By moving frequently between classes, Ofsted avoid falling in to the trap of judging the lesson as an entity, or the teacher as an individual, but sacrifice depth in evidence gathering. Again, we find the flaw that less-valid inferences are aggregated to create an overall picture of standards.

(As an aside, and perhaps for a different blog post, I would assert that an observer cannot make a valid judgement about the quality of teaching unless their subject knowledge is at least equal to that of the teacher being observed. Discuss.)

The main thrust of my argument in this post has been that making inferences about the quality of teaching through lesson observations is not impossible, but is fraught with difficulties. Furthermore, Ofsted’s model is flawed in it’s inability to leave any attempt to judge learning behind and in its superficial approach whereby it triangulates invalid inferences to form an invalid aggregate picture of standards.

However, even if Ofsted were to find a way of making valid inferences about generic teacher attributes through observation, if the underpinning framework is flawed then any conclusions become invalid. In other words, we’ve got to know what we are looking for.

If generic teacher attributes do exist, and can be said to be applicable across subjects and school contexts, what are they? What does the research suggest are the tings we should all be doing?

The 2015 Ofsted framework for quality of teaching is included on page 10 and 11 of the report. If this framework is to be fit-for-purpose it should be based on a robust theory about what teaching attributes will most likely lead to student progress, which should itself be referenced to a robust research evidence base. To my knowledge, Ofsted do not publish their rationale, and therefore we must infer this from the published criteria.

A brief analysis of the published criteria (and by brief I mean scribbling on it with a red pen for 2 minutes) leads me to question whether the framework reflects the features of quality teaching and learning which are strongly suggested by research. Also, there appears to be an ideological slant to the criteria which is not necessarily supported by evidence.  Here are just a few question raised by my back-of-the-envelope evaluation:

  1. ‘Plan and teach well structured lessons’ – Why is a lesson the unit? Why not ‘sequence of lessons’? Is this a remnant of the three-part-lesson focus?
  2. Adapt teaching to respond to the strengths and needs of pupils’ – Does this suggest a ‘personalised learning’ view of differentiation? Why not ‘scaffold learning to ensure all pupils can acquire curriculum knowledge required’?
  3. No reference to retrieval practice. Surely one of the most securely evidenced features of effective teaching?
  4. No reference to other well-evidenced ways to secure knowledge in long-term memory, such as interleaving or spaced practice.
  5. The use of assessment information is mentioned, but no question over the validity or reliability of assessment to ensure that teachers’ inferences about learning lead to ‘appropriate teaching and learning’.

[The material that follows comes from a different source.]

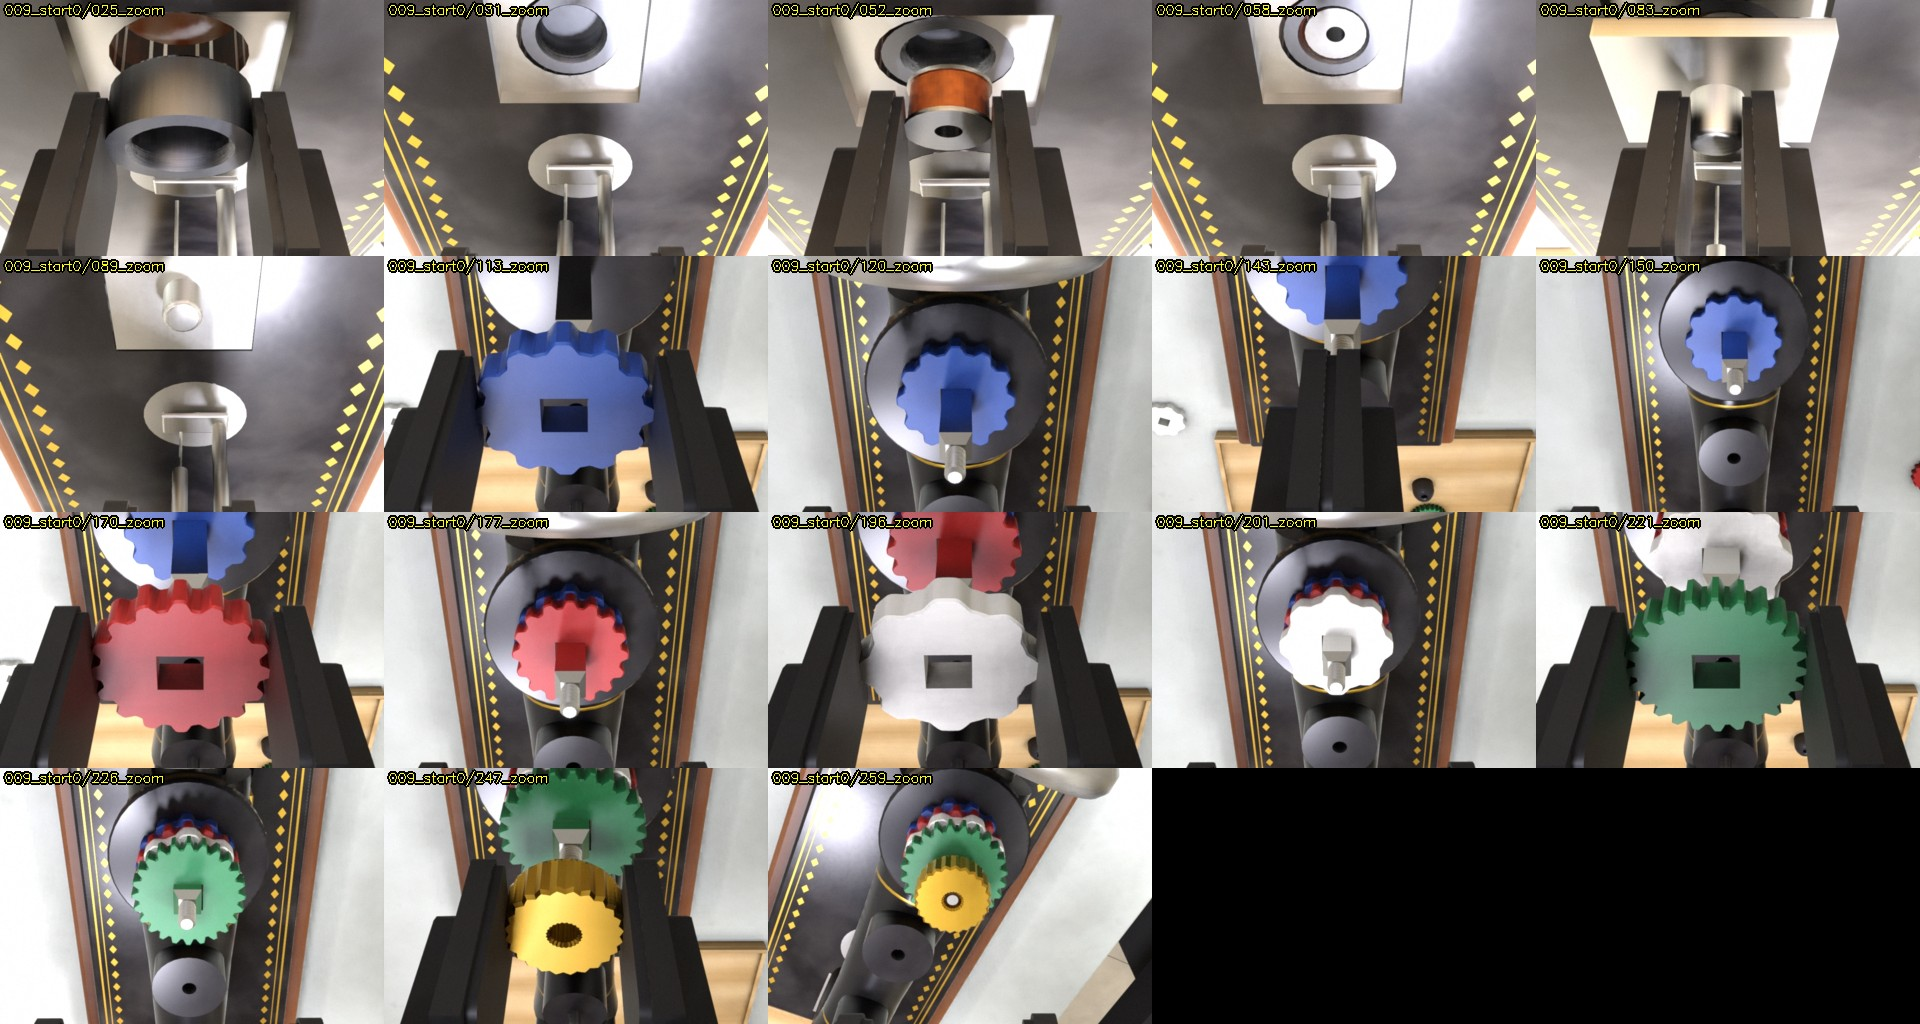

I could go on with my critique, but I can’t evaluate these in any depth because the underpinning theory and research base is not explicit. If Ofsted are to improve confidence in their model, and consequently their findings, they must publish the assumptions and evidence upon which these criteria are based.

We should welcome this attempt by Ofsted to find a better way of conducting lesson observations, but this report raises many questions which remain unanswered. The evidence gleaned from lesson observations is given significant weight in Ofsted’s judgement of school standards, but it is far from certain as to whether the inferences drawn from observation are to be trusted.

Given significant questions over the other key sources of evidence, namely exercise books and progress data, Ofsted’s ability to draw reliable conclusions about standards of teaching and learning are highly questionable. Given the limited resources available to the inspectorate, should inspections focus on less time-consuming and more measurable indicators of school effectiveness and leave the nuances of judging standards of teaching and learning to the school?